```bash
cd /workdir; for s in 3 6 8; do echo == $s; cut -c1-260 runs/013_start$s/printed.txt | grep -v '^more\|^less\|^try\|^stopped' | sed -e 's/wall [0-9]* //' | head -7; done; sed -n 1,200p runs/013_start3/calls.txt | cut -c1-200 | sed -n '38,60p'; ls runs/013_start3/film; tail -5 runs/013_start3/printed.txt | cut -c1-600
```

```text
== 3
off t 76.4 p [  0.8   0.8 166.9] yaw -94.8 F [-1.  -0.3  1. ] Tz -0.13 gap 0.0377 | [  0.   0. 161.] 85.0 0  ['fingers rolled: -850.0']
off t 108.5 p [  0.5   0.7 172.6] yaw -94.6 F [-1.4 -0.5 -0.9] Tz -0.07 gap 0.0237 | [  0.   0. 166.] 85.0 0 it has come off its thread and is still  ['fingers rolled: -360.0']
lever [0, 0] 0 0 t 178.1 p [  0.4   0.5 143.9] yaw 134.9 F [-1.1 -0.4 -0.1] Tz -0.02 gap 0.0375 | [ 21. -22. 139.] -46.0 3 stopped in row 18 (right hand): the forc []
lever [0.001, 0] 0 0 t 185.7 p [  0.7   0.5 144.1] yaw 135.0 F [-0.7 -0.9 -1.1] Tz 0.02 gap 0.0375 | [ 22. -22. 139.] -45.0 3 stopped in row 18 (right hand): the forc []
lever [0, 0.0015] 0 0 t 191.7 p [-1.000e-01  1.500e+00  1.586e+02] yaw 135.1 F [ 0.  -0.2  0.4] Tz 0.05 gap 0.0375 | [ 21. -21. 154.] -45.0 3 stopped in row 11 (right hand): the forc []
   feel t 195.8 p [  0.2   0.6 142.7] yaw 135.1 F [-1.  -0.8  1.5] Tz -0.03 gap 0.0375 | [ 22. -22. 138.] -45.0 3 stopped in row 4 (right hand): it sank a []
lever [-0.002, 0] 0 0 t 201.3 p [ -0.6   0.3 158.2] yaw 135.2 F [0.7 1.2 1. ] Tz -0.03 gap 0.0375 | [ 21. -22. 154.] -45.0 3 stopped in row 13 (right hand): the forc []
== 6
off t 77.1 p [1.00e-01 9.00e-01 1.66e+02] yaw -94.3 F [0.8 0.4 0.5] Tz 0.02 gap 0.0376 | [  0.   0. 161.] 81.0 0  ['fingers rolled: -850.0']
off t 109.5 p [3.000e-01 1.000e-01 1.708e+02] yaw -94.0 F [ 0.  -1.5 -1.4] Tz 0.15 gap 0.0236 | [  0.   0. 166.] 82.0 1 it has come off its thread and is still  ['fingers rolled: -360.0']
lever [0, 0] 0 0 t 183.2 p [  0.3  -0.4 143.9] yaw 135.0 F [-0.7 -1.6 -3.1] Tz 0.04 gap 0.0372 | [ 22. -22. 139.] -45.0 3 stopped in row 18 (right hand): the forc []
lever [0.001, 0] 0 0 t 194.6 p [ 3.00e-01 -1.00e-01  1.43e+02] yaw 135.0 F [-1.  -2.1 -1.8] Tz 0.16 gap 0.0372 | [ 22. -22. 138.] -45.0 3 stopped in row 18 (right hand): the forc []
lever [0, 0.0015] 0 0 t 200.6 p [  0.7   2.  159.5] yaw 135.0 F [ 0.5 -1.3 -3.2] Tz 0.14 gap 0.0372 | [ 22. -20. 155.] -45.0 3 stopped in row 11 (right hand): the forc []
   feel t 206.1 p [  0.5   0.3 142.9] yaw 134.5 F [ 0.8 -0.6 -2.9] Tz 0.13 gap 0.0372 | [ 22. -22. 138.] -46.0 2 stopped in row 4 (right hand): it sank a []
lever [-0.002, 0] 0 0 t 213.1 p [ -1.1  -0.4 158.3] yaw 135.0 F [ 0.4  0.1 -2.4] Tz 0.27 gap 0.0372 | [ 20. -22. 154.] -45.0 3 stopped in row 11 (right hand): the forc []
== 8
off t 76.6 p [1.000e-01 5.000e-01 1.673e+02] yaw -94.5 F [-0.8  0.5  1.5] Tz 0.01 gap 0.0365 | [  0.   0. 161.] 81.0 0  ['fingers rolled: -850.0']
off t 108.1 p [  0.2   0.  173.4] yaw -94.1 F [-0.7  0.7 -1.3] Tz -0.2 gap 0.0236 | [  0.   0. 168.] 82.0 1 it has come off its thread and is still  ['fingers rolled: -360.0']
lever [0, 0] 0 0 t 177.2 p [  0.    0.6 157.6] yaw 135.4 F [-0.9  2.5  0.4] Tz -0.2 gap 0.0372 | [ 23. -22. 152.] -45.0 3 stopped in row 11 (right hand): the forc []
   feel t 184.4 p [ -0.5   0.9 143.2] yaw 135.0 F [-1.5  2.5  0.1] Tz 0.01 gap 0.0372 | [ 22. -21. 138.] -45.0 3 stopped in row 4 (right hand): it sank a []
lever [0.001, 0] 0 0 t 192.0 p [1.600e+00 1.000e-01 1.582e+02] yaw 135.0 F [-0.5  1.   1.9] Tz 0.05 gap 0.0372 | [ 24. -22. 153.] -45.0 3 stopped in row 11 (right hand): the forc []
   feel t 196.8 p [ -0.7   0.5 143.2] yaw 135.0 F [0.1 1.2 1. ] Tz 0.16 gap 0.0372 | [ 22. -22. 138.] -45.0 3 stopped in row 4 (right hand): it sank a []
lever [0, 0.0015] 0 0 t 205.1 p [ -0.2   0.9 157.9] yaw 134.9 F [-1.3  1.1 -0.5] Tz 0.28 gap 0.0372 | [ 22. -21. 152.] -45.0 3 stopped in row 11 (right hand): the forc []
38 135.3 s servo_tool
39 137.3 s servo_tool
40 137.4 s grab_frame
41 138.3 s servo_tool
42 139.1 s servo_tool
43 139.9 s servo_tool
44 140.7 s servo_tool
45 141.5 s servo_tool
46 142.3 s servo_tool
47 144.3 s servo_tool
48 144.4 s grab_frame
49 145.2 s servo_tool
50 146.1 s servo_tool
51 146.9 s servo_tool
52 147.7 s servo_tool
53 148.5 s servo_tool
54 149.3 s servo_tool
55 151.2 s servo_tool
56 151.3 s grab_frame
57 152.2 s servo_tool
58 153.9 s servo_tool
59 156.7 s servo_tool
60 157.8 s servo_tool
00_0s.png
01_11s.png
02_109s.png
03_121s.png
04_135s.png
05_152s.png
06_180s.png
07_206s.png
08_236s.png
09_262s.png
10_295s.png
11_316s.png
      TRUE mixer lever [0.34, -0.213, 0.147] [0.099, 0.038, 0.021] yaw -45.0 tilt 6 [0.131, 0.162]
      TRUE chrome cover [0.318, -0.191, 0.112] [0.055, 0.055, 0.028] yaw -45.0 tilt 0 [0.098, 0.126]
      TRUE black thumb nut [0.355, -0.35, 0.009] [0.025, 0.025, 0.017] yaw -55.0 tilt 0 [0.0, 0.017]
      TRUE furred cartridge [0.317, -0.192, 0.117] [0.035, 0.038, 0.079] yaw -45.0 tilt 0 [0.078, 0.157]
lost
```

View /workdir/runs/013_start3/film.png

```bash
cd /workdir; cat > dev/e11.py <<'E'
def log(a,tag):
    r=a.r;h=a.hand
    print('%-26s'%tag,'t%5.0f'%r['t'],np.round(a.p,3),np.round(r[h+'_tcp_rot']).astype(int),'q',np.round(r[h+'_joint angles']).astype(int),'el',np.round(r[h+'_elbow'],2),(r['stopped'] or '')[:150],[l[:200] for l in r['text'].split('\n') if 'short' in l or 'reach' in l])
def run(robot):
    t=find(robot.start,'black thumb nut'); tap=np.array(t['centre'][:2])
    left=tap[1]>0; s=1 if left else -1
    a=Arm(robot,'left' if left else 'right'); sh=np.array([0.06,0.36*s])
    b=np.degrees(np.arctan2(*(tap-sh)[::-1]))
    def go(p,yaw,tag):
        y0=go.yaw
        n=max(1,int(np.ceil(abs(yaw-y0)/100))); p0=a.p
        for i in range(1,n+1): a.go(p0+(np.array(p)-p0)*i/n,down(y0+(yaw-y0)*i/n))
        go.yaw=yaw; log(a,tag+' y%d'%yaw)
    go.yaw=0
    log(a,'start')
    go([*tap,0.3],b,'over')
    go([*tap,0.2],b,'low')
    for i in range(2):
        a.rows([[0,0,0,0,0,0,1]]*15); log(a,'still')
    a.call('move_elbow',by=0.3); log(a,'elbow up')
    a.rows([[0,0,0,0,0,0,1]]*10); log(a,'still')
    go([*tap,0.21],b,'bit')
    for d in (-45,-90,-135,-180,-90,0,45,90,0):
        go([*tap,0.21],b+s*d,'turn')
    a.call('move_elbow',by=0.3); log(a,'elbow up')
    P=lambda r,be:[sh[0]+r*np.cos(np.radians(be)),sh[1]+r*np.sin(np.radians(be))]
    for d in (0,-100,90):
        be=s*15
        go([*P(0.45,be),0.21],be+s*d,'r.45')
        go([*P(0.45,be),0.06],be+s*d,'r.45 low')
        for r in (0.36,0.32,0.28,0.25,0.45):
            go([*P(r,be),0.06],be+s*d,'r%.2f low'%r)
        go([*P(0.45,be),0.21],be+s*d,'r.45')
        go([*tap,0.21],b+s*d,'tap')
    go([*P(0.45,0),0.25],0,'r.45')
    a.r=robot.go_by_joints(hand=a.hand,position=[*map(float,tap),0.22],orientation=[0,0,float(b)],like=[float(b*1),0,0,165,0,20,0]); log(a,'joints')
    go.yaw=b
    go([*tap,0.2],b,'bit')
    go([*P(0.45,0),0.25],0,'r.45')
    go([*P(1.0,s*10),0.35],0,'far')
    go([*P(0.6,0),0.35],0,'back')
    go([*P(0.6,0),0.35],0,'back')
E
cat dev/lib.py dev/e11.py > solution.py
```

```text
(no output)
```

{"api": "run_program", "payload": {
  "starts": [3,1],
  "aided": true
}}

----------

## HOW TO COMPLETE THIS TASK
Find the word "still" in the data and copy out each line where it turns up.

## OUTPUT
off t 108.5 p [  0.5   0.7 172.6] yaw -94.6 F [-1.4 -0.5 -0.9] Tz -0.07 gap 0.0237 | [  0.   0. 166.] 85.0 0 it has come off its thread and is still  ['fingers rolled: -360.0']
off t 109.5 p [3.000e-01 1.000e-01 1.708e+02] yaw -94.0 F [ 0.  -1.5 -1.4] Tz 0.15 gap 0.0236 | [  0.   0. 166.] 82.0 1 it has come off its thread and is still  ['fingers rolled: -360.0']
off t 108.1 p [  0.2   0.  173.4] yaw -94.1 F [-0.7  0.7 -1.3] Tz -0.2 gap 0.0236 | [  0.   0. 168.] 82.0 1 it has come off its thread and is still  ['fingers rolled: -360.0']
        a.rows([[0,0,0,0,0,0,1]]*15); log(a,'still')
    a.rows([[0,0,0,0,0,0,1]]*10); log(a,'still')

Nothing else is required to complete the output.